The 1973 film The Exorcist shocked audiences around the world, and was even banned in the UK for a period of time.
However, exorcism is actually an ancient aspect of Catholicism, and is a specialized ritual that only selected priests and bishops have the power to enact.
The Litany of the Saints is the lengthy prayer used in an exorcism, in which the priest will appeal to the Holy Trinity, Virgin Mary and the angels to rid the possessed person of the evil spirits and Satanic activity that is occupying them.
According to Catholic Answers, a Catholic magazine, there are several levels of demonic behavior that would warrant exorcism.

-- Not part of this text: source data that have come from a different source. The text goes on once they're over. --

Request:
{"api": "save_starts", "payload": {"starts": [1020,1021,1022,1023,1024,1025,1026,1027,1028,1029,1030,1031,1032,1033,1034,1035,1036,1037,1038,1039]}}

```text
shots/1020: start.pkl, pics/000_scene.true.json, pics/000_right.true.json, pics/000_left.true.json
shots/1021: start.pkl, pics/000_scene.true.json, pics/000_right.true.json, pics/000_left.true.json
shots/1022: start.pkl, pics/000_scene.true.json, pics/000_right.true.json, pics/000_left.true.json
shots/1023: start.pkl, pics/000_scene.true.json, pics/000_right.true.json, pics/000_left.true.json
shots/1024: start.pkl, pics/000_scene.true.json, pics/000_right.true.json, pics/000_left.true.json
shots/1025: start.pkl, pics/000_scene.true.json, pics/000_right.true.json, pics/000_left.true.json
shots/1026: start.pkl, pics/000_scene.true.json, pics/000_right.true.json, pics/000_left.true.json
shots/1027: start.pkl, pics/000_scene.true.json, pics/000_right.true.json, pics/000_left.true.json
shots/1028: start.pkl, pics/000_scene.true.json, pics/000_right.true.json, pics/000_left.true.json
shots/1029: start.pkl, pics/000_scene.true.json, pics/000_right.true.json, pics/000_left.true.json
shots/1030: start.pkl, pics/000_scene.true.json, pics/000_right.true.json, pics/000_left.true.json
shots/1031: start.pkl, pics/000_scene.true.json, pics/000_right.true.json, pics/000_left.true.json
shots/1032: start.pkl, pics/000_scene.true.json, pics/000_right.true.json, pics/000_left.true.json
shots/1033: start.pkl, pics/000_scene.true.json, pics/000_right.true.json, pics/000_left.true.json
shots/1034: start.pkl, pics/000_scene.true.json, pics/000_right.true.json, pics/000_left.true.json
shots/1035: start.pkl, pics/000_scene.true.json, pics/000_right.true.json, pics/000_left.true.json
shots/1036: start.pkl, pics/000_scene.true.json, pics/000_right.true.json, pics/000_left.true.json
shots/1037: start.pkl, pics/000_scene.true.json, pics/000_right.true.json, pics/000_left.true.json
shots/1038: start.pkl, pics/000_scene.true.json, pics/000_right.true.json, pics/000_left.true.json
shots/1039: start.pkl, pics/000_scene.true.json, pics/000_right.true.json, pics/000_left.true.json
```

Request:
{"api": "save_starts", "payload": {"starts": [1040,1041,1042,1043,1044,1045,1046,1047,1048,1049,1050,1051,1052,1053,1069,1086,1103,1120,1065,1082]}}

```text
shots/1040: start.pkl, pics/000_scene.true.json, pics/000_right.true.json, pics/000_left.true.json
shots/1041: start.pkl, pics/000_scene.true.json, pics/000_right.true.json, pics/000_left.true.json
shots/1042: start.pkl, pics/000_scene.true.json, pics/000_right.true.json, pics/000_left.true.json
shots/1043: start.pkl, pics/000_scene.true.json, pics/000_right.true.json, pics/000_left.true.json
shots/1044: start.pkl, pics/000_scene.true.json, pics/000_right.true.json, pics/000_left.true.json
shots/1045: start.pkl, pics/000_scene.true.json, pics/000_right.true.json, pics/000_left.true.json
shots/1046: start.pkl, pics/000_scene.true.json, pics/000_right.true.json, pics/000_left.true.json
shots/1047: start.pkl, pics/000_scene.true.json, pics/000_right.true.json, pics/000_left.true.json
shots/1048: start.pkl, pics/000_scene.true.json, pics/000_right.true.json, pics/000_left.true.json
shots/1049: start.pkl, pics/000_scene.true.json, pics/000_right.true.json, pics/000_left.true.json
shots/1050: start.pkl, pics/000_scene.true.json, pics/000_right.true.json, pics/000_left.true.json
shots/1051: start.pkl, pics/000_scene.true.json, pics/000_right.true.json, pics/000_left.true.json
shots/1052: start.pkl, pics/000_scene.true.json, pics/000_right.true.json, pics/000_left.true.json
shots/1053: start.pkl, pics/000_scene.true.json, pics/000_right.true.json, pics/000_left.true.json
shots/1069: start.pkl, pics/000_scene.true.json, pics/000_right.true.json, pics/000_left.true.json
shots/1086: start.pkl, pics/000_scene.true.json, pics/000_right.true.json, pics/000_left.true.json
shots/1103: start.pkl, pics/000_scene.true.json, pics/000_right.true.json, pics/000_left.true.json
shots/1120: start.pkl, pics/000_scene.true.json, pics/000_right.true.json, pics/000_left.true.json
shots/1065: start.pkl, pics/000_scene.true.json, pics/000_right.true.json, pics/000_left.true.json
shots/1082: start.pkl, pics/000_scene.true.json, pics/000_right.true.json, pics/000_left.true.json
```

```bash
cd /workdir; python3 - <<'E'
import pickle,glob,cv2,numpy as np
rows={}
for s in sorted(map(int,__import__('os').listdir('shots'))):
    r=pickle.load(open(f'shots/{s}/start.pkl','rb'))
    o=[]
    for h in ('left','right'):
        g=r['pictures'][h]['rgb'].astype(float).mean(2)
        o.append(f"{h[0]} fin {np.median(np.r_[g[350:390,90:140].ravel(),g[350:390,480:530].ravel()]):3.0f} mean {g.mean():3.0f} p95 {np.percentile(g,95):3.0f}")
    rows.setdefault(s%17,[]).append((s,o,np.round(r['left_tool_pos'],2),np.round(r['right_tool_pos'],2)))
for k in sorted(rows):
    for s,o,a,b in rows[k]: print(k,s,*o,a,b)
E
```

An infestation occurs when evil attaches itself to a building, such as a haunted house, as it may have been called upon in a ceremony or other calling. Oppression occurs when a person is filled with dread and despair, which may signal the presence of the devil. While the third type of behavior, a full possession, is rare, there have been reported cases recently in both the U.S and Romania.
During the exorcism, as well as praying, there will usually be a crucifix and holy water present, to keep the evil spirits at bay once they have been released from the building or individual.
Although modern day exorcisms are less about battles between good and evil, and increasingly concerned with giving counsel to distressed persons, it is still a requirement of Catholic canon law that there is an appointed member of the clergy responsible for the ceremony, should the need occur.
Exorcisms still seem to have a stronghold within some members of the Catholic community, with the Vatican recently recognizing an International Association of Exorcists organization, further fueling the belief in this ancient religious ritual.